It is, even if they went through the Sea-Walls not the Theodosian Walls. The Theodosian Walls are just ridiculously impressive, they were built in the early 400's and were never breached until an entirely new technology was invented millenia later.

Do parts of them still stand? I guess the Ottomans kept them around for awhile but historical preservation often loses when it comes to city planning.

FreudianSlippers
Apr 12, 2010

Shooting and Fucking
are the same thing!

I think parts of the walls have been rebuilt. Most of them are ruins at best or totally gone, probably plundered for building materials. Which is still pretty good considering they were built around 410.

I was in Stockholm recently I saw a decently preserved city wall in their medieval museum from like 1500 but that's practically built yesterday in comparison.

cheetah7071
Oct 20, 2010

honk honk
College Slice
I don't think there's any long segments of contiguous walls but the ruins are still there and mark the boundary between the old town and modern urban sprawl

ughhhh
Oct 17, 2012

Nothingtoseehere posted:

Do parts of them still stand? I guess the Ottomans kept them around for awhile but historical preservation often loses when it comes to city planning.

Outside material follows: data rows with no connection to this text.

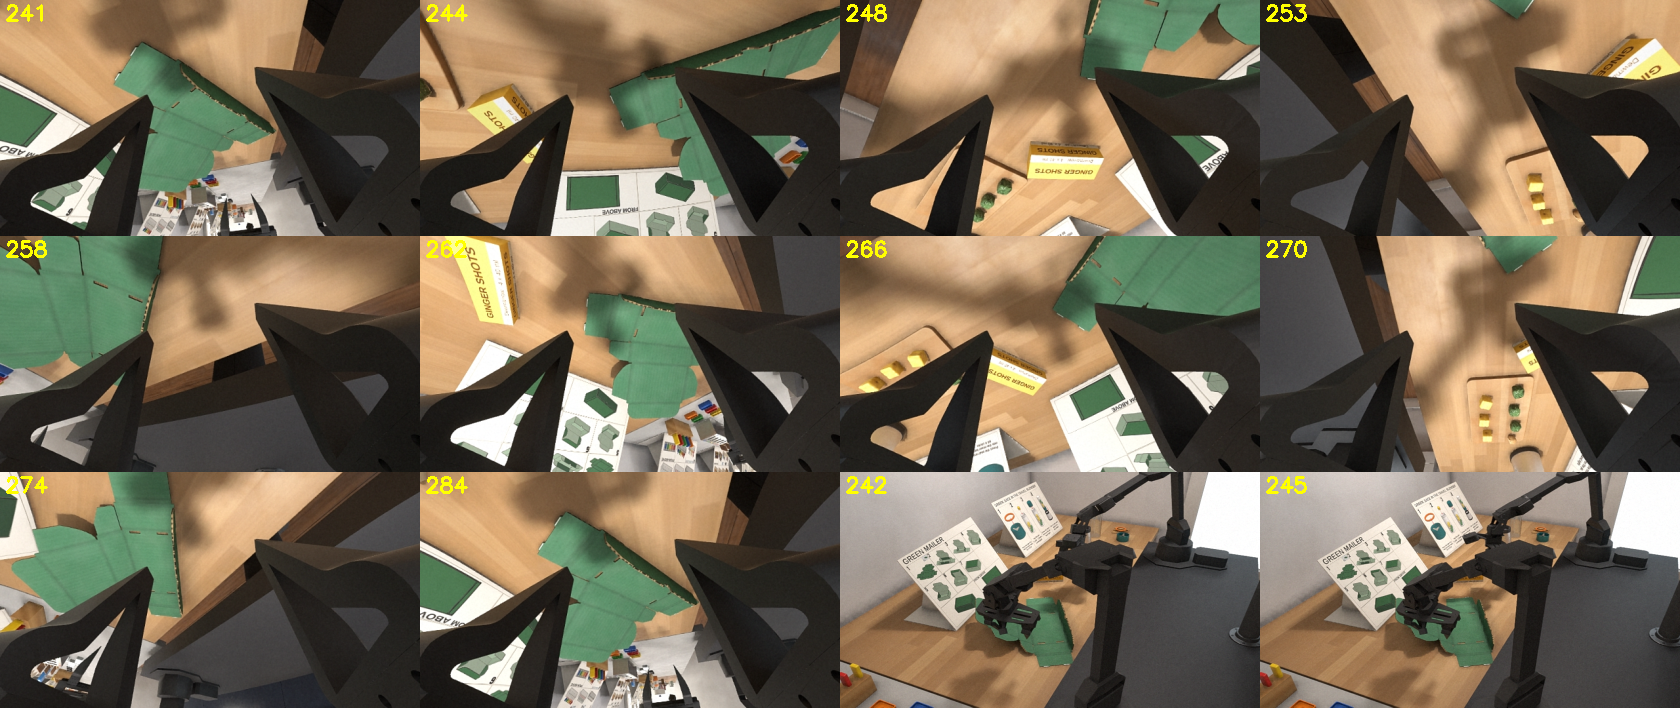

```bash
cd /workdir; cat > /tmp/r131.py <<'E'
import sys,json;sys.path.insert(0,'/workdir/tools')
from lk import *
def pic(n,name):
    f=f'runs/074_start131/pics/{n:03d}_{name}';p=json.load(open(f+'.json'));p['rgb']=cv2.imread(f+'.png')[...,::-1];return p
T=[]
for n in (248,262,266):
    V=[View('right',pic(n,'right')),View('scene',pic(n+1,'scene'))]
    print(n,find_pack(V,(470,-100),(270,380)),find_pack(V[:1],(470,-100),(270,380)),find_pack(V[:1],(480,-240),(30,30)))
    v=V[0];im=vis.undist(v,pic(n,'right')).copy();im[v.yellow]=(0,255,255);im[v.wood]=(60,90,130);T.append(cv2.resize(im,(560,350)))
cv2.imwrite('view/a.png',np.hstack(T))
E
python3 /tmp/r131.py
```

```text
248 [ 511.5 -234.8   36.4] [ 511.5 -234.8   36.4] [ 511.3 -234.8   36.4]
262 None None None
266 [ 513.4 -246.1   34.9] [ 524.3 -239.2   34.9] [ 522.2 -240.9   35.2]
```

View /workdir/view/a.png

Parts of them are still original/later ottoman additions and parts of them have been reconstructed recently. It's currently a public park with gardens and greenery. You can definately notice which parts were reconstructed because the modern reconstruction was done really shoddily. The Turkish government has a really bad record of preservation and reconstruction depending on the political and cultural importance of the site in question.

Grand Fromage
Jan 30, 2006

L-l-look at you bar-bartender, a-a pa-pathetic creature of meat and bone, un-underestimating my l-l-liver's ability to metab-meTABolize t-toxins. How can you p-poison a perfect, immortal alcohOLIC?


Nothingtoseehere posted:

Do parts of them still stand? I guess the Ottomans kept them around for awhile but historical preservation often loses when it comes to city planning.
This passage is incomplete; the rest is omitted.